O recente terremoto na Itália coincidiu com o Dia Mundial da Saúde, tornando mais expressivo o mote comemorativo escolhido pela Organização Mundial da Saúde para a data: a necessidade de que hospitais e unidades de saúde sejam concebidos e preparados para manterem-se seguros e funcionando em situações de emergência, sejam estas causadas por catástrofes naturais, por situações de conflito armado, ou por acidentes ecológicos e epidemias. Segundo a OMS, apenas os desastres naturais afetaram 211 milhões de pessoas em 2008, vindo a causar a morte de mais de 235 mil indivíduos.

Uma emergência implica naturalmente em um acréscimo de demanda sobre hospitais e postos de saúde, quando estes muitas vezes estão fisicamente danificados, em conseqüência direta do evento e de suas circunstâncias. Ao contrário do que se pode imaginar, muitas das mortes ocorrem não imediatamente ao desastre, mas nos dias subsequentes, em função de falhas no abastecimento de água, energia e alimentos, e pela deficiência ou ausência de cuidados médicos. Na verdade, o colapso funcional após uma catástrofe muitas vezes é maior que o dano físico por ela imposto, e suas conseqüências para a população podem ser também de magnitude comparável àquela, devida ao evento, propriamente.

Em 1985, a erupção do vulcão Nevado del Ruiz, na Colômbia, matou cerca de 25 mil pessoas; o maremoto de 2004 no Oceano Índico deixou 230 mil mortos em onze países. Pode-se imaginar a desorganização causada aos serviços médicos pelo súbito e enorme acúmulo de pacientes, muitos deles em estado crítico. Mais difícil é aquilatar-se o grau de desmantelamento da rede de saúde: no terremoto ocorrido na cidade peruana de Pisco, em 2007, 95% dos leitos hospitalares da cidade foram perdidos em minutos. E, em outro contexto: nas três semanas que durou o último conflito na Faixa de Gaza, 25 profissionais de saúde foram feridos, e outros 16 morreram – em serviço. Além disto, 15 hospitais, 41 postos de saúde e 29 ambulâncias sofreram danos de monta.

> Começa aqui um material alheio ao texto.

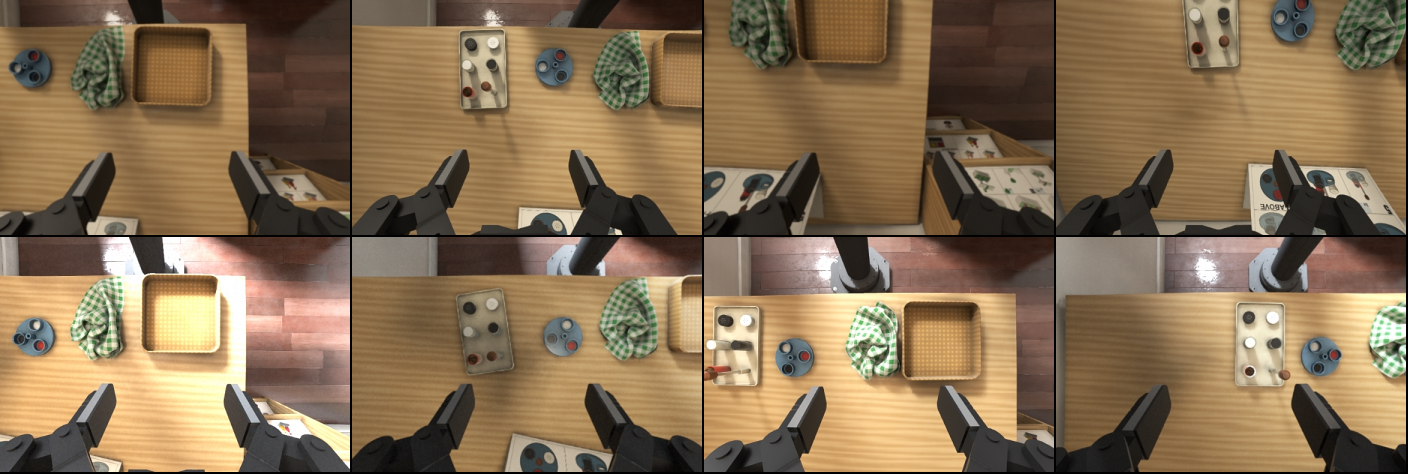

Mas, o Brasil é abençoado por Deus, bonito por natureza, e catástrofes naturais e situações de conflito e violência não ocorrem aqui. Ou ocorrem? As enchentes do último verão afetaram mais de 1,5 milhões de pessoas em Santa Catarina, com 80 mil desabrigados e 114 mortos. No Estado do Rio, o hospital São José do Avaí, referência em Itaperuna, no noroeste do estado e em áreas de Minas Gerais e Espírito Santo foi invadido pelas águas do rio Muriaé, e os três hospitais de Pádua foram temporariamente fechados, obrigando à transferência de seus pacientes para unidades em outros municípios.
 Um hospital seguro é aquele que, em uma situação de emergência, tem seus serviços assistenciais plenamente acessíveis e atuando em sua capacidade máxima, dentro de sua estrutura física original. Portanto, é aquele que goza do maior nível de proteção possível em face de um desastre (natural ou não), e cujas rotas e vias de acesso permanecem livres e desimpedidas, com seus serviços críticos (água, alimentação, energia, comunicações, medicamentos, serviços de diagnóstico e outros) em pleno funcionamento, garantindo não apenas a continuidade dos serviços anteriormente exigidos, mas a absorção adequada da demanda acrescida pela emergência.

A ausência de erupções, terremotos e maremotos não podem nos induzir a uma falsa sensação de segurança, como os exemplos do último verão, acima, nos mostram. Além disto, as lições do verão de 2007-2008 não podem ser esquecidas: todos se lembram da desorganização dos serviços durante a epidemia de dengue hemorrágico, e da enorme e injustificada demora na resposta das autoridades de saúde, quer no reconhecimento da emergência, quer no reforço então exigido pela rede assistencial. Sem medo de errar, pode-se afirmar que poucas unidades de saúde no Brasil – públicas ou privadas – se encontram dentro do conceito moderno de hospital seguro.

E cabe perguntar: as UPA estão sendo edificadas dentro desses princípios, propostos pela OMS e pela Organização Panamericana da Saúde?